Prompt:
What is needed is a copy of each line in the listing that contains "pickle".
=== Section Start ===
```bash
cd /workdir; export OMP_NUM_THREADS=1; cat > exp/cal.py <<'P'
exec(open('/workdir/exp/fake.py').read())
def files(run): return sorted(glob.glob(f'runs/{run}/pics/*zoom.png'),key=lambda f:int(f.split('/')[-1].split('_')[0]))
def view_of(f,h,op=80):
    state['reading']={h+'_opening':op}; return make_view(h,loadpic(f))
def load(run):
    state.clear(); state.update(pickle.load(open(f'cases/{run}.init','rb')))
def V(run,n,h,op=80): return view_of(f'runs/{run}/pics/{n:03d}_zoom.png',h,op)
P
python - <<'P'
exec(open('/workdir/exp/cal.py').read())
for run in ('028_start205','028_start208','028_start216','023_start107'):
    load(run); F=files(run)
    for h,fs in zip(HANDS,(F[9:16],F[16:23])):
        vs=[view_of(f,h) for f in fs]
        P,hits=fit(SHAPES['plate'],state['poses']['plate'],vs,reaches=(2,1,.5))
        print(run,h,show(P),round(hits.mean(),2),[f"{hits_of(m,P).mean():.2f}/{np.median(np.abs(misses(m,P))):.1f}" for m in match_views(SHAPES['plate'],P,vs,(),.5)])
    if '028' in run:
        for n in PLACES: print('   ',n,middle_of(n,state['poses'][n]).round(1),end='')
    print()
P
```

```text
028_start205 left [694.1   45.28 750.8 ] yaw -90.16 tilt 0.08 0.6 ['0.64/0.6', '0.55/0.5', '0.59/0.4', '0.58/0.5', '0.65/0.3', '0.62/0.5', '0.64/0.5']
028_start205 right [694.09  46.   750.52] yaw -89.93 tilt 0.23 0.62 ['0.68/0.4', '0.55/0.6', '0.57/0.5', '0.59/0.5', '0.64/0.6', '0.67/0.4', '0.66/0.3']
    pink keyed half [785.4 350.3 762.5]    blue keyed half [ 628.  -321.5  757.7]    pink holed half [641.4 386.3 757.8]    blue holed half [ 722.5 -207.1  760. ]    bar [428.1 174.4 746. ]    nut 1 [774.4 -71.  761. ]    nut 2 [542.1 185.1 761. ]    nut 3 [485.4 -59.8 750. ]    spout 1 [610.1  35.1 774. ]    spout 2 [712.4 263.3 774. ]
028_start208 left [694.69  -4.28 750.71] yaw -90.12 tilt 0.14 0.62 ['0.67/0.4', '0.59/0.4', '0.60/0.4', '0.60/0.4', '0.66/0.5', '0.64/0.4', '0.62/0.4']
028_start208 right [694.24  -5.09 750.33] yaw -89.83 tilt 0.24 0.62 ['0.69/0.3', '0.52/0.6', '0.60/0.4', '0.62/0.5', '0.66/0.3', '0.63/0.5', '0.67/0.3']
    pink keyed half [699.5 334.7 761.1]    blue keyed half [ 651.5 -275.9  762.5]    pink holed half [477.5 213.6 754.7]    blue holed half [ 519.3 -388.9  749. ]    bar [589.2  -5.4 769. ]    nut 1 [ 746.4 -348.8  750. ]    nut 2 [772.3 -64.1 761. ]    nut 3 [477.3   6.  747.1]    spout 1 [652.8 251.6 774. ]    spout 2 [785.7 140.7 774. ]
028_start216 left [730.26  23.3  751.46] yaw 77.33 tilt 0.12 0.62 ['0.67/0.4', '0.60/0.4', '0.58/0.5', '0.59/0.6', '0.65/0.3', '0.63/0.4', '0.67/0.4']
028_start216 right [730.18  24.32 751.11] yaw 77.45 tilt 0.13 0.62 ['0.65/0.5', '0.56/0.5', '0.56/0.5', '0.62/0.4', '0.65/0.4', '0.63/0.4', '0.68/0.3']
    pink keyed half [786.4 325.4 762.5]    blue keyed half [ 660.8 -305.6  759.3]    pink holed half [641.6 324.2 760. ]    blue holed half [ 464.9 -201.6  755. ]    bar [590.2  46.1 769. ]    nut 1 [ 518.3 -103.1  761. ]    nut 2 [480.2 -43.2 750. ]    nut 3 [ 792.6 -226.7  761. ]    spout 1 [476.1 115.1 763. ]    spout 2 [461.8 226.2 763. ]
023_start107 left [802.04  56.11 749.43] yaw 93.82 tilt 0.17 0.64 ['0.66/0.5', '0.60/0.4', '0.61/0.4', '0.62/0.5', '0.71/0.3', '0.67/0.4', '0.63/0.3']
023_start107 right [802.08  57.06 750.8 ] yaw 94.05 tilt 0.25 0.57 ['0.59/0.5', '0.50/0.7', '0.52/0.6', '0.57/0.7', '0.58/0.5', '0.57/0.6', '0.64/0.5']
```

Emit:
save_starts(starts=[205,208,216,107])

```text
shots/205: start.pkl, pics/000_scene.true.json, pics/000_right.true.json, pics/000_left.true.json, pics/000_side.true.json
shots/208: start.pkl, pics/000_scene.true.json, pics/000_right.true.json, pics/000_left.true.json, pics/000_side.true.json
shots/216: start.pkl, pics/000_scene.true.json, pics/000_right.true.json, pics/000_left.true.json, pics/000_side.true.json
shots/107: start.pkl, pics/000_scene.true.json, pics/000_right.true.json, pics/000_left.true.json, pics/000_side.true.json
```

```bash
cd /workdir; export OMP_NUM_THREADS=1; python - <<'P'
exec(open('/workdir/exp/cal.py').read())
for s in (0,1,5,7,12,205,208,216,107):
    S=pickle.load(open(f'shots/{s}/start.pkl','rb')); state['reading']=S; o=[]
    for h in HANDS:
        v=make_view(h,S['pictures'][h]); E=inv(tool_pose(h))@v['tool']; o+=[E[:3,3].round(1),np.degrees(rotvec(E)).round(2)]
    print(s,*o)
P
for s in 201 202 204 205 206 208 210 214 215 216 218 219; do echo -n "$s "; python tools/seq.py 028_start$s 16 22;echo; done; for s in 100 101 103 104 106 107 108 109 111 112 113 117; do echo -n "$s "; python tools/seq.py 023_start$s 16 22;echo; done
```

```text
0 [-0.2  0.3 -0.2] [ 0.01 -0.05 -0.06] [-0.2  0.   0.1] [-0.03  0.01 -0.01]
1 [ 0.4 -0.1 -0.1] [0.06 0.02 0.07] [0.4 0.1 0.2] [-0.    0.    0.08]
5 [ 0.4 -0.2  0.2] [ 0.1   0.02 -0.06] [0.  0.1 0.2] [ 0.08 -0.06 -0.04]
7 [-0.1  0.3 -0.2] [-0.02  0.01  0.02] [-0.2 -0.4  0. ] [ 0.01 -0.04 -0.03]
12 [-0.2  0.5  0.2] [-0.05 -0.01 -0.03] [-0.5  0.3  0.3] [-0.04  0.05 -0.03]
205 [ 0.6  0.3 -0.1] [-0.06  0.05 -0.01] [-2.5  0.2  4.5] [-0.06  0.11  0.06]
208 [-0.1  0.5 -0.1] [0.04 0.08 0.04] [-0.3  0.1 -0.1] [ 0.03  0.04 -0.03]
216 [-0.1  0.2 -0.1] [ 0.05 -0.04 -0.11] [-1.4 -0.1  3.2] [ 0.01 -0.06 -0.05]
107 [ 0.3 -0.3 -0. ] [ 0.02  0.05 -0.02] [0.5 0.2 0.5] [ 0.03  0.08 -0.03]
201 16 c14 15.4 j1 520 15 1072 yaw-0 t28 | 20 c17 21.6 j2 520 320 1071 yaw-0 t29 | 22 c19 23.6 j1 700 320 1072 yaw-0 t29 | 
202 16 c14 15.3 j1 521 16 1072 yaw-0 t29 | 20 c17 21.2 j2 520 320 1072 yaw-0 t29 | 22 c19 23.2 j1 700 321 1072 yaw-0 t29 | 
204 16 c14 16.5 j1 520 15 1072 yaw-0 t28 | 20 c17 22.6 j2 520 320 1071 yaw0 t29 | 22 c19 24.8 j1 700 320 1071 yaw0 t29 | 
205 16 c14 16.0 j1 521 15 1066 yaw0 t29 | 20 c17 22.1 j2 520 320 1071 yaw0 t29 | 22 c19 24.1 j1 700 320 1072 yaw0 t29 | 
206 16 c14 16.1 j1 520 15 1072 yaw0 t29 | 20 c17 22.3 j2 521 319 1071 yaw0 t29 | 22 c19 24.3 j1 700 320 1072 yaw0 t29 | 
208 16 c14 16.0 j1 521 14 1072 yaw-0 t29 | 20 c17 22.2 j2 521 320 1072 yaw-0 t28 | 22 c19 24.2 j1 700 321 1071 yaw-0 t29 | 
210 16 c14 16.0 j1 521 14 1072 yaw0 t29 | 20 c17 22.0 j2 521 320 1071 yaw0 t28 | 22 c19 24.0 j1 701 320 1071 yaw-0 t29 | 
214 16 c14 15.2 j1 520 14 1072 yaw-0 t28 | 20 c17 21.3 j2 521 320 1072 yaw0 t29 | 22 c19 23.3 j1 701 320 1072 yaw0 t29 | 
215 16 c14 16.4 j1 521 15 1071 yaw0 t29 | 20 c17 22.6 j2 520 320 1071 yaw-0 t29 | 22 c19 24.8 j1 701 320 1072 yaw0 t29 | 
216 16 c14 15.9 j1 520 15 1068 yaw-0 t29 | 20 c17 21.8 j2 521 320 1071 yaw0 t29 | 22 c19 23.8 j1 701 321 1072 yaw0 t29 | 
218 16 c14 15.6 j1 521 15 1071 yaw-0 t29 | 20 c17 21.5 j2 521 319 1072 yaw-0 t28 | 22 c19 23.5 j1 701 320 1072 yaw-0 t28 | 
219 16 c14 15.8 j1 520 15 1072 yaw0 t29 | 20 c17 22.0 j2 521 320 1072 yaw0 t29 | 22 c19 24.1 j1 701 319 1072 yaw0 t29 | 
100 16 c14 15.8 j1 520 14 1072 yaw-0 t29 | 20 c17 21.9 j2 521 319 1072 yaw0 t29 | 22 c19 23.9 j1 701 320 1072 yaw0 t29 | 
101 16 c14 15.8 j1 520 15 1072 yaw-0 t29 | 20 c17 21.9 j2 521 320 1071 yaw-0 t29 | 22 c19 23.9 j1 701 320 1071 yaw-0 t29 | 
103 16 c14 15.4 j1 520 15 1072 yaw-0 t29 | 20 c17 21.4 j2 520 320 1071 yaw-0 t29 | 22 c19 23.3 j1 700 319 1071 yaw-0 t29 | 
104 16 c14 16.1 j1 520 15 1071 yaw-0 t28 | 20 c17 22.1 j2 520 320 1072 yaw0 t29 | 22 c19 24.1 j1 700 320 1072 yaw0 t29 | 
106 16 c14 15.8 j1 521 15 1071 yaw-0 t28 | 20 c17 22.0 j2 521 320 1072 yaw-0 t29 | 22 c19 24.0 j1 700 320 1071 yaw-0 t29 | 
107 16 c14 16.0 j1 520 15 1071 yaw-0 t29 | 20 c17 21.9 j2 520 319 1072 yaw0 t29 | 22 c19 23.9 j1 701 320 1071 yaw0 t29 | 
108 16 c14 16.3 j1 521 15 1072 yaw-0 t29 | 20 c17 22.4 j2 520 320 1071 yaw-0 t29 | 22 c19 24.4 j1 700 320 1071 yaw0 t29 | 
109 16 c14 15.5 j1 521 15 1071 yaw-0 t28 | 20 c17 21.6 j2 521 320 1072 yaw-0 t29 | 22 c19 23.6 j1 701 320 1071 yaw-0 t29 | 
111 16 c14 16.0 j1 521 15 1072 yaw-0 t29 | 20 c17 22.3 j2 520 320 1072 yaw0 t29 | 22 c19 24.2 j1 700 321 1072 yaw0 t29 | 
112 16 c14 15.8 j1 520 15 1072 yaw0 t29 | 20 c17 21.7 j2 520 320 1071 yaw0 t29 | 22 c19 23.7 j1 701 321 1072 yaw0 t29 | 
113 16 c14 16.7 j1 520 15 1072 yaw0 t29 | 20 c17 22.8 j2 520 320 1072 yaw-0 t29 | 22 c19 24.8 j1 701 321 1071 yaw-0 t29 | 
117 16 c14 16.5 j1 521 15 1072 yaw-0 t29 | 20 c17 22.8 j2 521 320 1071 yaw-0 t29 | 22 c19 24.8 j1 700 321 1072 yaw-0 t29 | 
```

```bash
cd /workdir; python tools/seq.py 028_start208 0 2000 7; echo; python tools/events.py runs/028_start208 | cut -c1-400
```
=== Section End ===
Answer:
    state.clear(); state.update(pickle.load(open(f'cases/{run}.init','rb')))
    S=pickle.load(open(f'shots/{s}/start.pkl','rb')); state['reading']=S; o=[]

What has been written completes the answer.